With May being a designated month for mental health awareness, this is the perfect opportunity for a discussion on how breast cancer can turn one’s mind against them.
I have always struggled with depression, and with a terminal illness lurking in the background, it’s really difficult to remain upbeat and positive. Oncologist focus on how to eradicate the cancer, but depression can affect how the chemo works also. It has been said if you have a positive attitude, that the attitude affects 80 percent of your success. When you already have a chemical imbalance though and struggling with a death sentence, how does that even work?
“How does that make you feel?” A question asked by so many therapists. All you want do is say with sarcasm, “I don’t know, how does that make you feel asking the stupidest question ever?”

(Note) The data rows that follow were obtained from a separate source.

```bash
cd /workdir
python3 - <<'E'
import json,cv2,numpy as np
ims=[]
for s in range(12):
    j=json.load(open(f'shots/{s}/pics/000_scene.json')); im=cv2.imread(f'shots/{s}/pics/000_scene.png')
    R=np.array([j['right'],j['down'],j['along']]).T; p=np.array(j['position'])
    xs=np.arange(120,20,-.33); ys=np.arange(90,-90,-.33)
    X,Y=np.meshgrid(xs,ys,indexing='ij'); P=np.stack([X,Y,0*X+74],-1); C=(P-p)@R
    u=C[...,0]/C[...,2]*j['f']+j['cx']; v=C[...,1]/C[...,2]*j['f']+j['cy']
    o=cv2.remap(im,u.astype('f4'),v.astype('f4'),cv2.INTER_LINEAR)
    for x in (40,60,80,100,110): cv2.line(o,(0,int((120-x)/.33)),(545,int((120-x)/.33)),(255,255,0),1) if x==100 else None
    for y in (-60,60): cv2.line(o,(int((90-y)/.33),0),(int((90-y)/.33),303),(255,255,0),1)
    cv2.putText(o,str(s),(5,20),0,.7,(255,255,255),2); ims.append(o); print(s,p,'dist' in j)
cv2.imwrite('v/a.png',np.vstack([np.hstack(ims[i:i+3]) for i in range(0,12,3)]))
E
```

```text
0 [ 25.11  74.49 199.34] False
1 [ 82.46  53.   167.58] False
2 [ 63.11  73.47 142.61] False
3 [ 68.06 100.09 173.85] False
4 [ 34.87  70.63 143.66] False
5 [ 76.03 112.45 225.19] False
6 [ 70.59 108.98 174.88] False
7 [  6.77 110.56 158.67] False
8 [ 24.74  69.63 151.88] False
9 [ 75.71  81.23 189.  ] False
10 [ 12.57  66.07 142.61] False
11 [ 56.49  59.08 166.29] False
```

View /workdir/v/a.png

I mean, we already know the question is coming. What we are there for is to find out why we react and behave the way we do. Trauma from a diagnosis like metastatic breast cancer has nothing to do with trauma from your childhood. Every situation is intertwined into the makeup of our depression. Like an eyeshadow pallet, each color represents a mood or trigger into our psyche. And pink is the last color we want to see.
We are already faced with a death sentence, so to have suicidal thoughts may seem arbitrary to some. There was a time not so long ago that I just didn’t care. I was tired of everything and I sunk into such a deep depression I decided to stop taking my meds. I felt like the meds were controlling me and I no longer had control over my every day life. I felt like , ‘Well, I’m going to die anyway.’
Then a friend became really disappointed with me and said, “I’m not going to watch you die on my couch.” I didn’t understand that because she said she would be there for me no matter what, and that was my decision. The truth of the matter was, she wanted me to get help.
“I love you,” she said, “but I can’t do this anymore.”
I realized at that point I had been in denial and I hadn’t been truthful with her, or myself.
For the first time in my life, I’m taking my meds faithfully every day. I had been on anti-depressants in the past, but I would stop taking them because I felt better, or they weren’t working.
Major depression isn’t a sign of weakness, but a sign of strength when you ask for help. Cognitive behavior therapy combined with medication have changed my whole outlook and given me hope of living.